My mother had GCA. She was started on 60 mgs. of prednisone which is the typical starter dose. Were you ever given more than 15 when you contracted GCA? I think many of us with PMR are watchful of GCA symptoms, and I agree with you...frightening.

@karinaph, oh gosh, I texted my last response to you before I read this one of yours. Yes, the literature states that Actemra is the "only" medication to help GCA, so far. It's much easier to take than Prednisone. I was on Prednisone for over a year before I was referred to a rheumatologist, who then prescribed Actemra for me. I've been on it for about a year now, coupled with tapering off Prednisone, but now only on Actemra, minus the Prednisone.
It's a funny coincidence your having GCA as well as PMR, because I just placed a call to my rheumatologist today asking if I had been diagnosed with PMR as well. They're going to get back to me. Told them I'm having so much hip and knee pain, as well as shoulders, neck and elbows. Also daily headaches, and two recent blood clots. I realize this could all be from the GCA but as I read postings from the Mayo group, it seems so familiar! I wish you speedy recovery! Take care. Laurie

I got the first Shingrex vaccine and a flu shot simultaneously at the end of Sept. 2019. Within a week I was sick: low grade fever daily, painful shoulders, neck, arms, and hands with zero energy.

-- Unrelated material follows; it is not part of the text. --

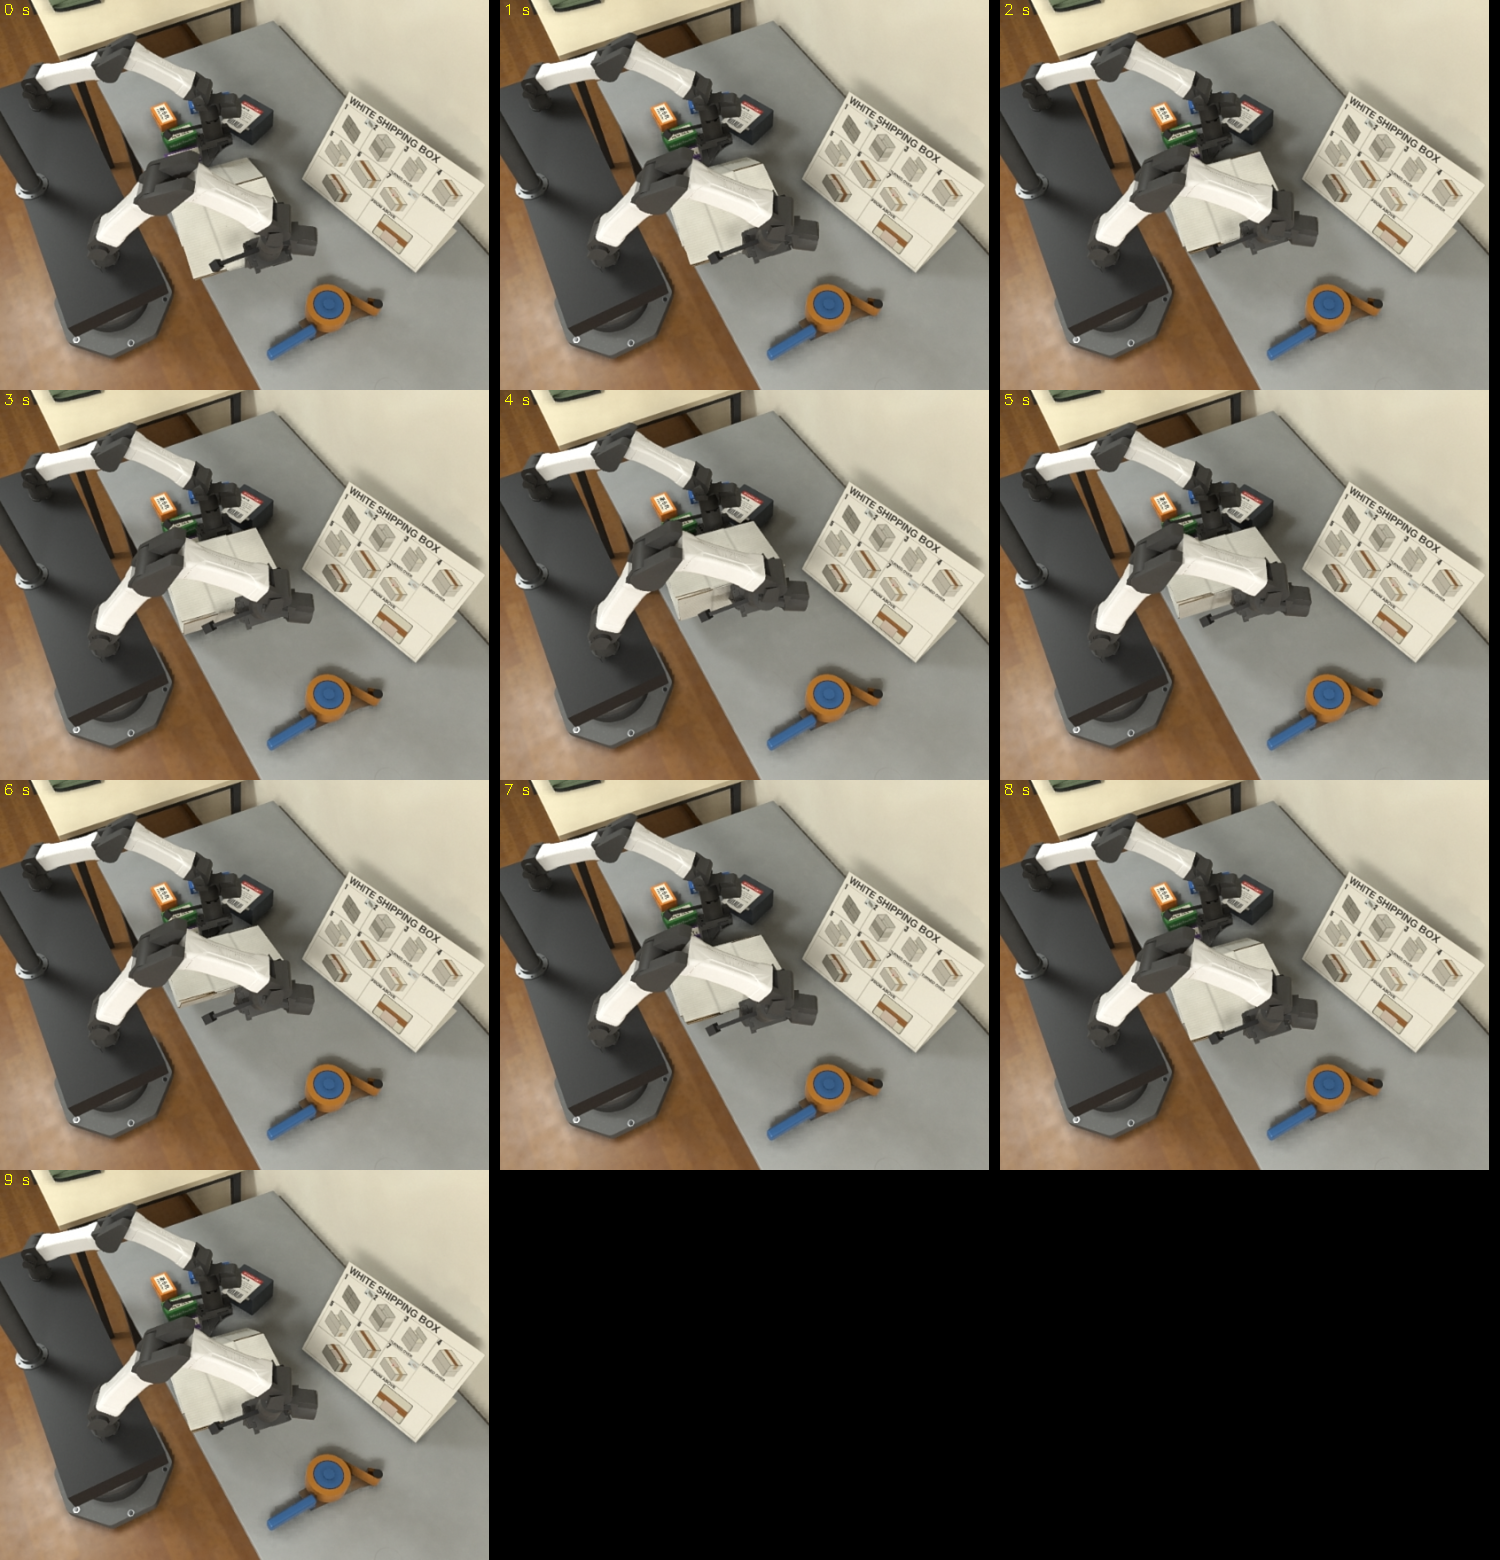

It took 2 months to get diagnosed with PMR. I finished tapering off Prednisone on 2/20. Now I’ve had the 2nd Moderna COVID vaccine, and am experiencing severe shoulder pain and arm weakness. I’m supposing it’s a PMR flare up. I’m having Cortisone shots in both shoulders 4/5; then April 23 will have a blood test for CRP level. I’ve always been super healthy. I suggested the correlation to my Dr. and she didn’t think the shingles vaccine was the cause of PMR. Nice to know I’m not crazy.